Crown Resorts is relying on small-time punters to climb out of the coronavirus hole after lockdowns and travel bans slashed annual profits by more than $400 million.
Crown told shareholders on Wednesday that its annual profit over the 2019-20 financial year fell 80.2 per cent to $79.5 million.
Given the uncertainty around reopening Crown Melbourne, the group also revealed it would axe its final-year dividend of 30 cents a share – meaning major shareholder James Packer will miss out on a $75 million payday.
The results show casino closures cost the group $79.7 million in extra costs and lost revenue – with annual revenue down $881 million to $2.3 billion, a fall of 28 per cent.
“If you look across the business, you see that revenues were down about 25 per cent, which translates to the last quarter closure for the year, so it’s about where it was last year,” said Monash University gambling studies professor Charles Livingstone.

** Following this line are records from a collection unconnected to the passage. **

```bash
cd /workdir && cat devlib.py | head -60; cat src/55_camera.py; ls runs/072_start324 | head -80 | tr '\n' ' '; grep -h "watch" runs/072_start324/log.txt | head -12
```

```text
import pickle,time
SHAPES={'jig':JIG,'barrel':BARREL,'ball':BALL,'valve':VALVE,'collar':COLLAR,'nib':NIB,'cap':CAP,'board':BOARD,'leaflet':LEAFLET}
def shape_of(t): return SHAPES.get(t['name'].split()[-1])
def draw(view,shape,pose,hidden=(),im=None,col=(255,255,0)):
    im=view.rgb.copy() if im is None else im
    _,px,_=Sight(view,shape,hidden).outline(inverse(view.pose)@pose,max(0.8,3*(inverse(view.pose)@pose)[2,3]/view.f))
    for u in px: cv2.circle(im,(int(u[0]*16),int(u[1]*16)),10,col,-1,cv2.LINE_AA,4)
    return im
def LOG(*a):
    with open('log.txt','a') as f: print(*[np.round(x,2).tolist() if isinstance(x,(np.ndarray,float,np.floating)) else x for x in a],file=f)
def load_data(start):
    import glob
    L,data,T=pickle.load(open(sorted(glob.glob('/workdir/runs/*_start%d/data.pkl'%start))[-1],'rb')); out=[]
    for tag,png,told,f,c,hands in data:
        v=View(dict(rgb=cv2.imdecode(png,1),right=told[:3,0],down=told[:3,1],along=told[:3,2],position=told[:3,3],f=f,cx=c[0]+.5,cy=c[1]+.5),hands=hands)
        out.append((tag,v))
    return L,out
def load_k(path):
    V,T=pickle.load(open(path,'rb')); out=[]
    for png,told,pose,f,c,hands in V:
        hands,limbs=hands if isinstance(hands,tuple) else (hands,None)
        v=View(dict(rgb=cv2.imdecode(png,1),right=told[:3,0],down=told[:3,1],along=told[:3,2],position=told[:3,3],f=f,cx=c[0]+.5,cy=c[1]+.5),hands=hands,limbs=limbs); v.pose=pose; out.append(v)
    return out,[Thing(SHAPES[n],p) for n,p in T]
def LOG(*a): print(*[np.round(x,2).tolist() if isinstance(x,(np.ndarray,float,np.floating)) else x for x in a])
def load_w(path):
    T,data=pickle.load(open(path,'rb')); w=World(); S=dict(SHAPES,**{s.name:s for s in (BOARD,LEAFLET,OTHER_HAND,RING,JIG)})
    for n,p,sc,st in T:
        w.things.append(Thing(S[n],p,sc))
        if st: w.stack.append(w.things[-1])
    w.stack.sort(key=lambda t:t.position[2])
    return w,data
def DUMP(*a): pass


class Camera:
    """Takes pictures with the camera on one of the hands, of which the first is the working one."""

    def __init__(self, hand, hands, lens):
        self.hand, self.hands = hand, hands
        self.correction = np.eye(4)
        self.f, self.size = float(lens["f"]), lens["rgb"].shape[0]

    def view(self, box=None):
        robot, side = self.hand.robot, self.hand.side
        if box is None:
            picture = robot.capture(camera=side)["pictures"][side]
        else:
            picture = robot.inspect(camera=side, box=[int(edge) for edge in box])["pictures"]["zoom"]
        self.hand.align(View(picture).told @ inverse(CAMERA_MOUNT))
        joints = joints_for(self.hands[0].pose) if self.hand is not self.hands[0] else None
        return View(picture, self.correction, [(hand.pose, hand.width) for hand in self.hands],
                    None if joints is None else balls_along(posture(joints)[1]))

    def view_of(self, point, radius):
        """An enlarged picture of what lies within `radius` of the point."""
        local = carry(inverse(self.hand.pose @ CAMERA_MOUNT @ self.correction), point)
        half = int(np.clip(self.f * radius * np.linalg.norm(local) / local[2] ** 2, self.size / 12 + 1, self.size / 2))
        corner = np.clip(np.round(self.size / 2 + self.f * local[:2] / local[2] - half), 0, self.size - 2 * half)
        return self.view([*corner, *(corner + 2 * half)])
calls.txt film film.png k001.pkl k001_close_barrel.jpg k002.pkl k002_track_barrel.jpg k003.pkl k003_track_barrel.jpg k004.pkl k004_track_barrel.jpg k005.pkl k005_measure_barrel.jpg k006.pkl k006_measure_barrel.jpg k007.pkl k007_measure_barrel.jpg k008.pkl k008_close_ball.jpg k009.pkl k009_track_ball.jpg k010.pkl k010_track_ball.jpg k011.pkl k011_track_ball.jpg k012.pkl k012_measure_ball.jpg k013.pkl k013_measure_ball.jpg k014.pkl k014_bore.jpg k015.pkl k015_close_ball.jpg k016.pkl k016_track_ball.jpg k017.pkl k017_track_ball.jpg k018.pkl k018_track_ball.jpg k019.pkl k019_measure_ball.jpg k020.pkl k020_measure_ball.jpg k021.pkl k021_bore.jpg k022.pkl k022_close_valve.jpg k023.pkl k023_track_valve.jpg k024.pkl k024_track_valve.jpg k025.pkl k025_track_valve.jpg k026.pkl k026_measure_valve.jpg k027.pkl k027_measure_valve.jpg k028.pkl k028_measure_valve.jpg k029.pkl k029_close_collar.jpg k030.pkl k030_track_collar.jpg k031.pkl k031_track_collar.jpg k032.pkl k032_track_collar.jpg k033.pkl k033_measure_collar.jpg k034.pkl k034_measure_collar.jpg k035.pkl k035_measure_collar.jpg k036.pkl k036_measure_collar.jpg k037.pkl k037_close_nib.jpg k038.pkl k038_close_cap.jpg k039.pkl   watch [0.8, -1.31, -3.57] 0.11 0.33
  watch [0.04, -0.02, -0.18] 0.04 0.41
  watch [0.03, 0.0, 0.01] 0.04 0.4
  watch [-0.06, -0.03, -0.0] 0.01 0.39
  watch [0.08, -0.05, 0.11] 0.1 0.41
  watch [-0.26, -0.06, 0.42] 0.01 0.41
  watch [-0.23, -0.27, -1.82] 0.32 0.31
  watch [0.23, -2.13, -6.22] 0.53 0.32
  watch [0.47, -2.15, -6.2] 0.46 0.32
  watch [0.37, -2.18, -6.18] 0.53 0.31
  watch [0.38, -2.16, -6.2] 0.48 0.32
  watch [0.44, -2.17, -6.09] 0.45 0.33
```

The results would have been much worse had government not intervened.
As for the future, it is looking very different to Crown’s past.
While the group has built a high-profile business on winning over mainly Asian high-roller gamblers, it is the everyday punter who is coming to the company’s rescue as restrictions ease outside Melbourne.
CEO Ken Barton told an analyst and media briefing that so far this financial year Crown’s Perth casino has come back with a vengeance, with gaming floor revenue jumping 18 per cent ahead of where it was at the same time last year.
“The non-premium tables have been much stronger than the premium tables and the [gaming] machine revenue has been very strong,” Mr Barton said.
“It may be pent-up demand from people having to sit at home,” he said.
An analyst who declined to be named said taxpayers could be indirectly funding part of that uptick.
He told The New Daily “there has been a jump in wagering that could mean people are spending stimulus cash”.
But the high rollers will still be missed.
Although Mr Barton said there had been a boost to non-premium tables as local punters played cards and games, the absence of high rollers is hurting the table business, due to the amount they usually bet.
For example, in Perth, the tables part of the business is down 24 per cent on the same time last year.
The company’s three casinos in Melbourne, Perth and the UK all lost business during the pandemic, but there was one bright spot.
Digital gambling saw pre-tax earnings jump 30.9 per cent to $25.3 million.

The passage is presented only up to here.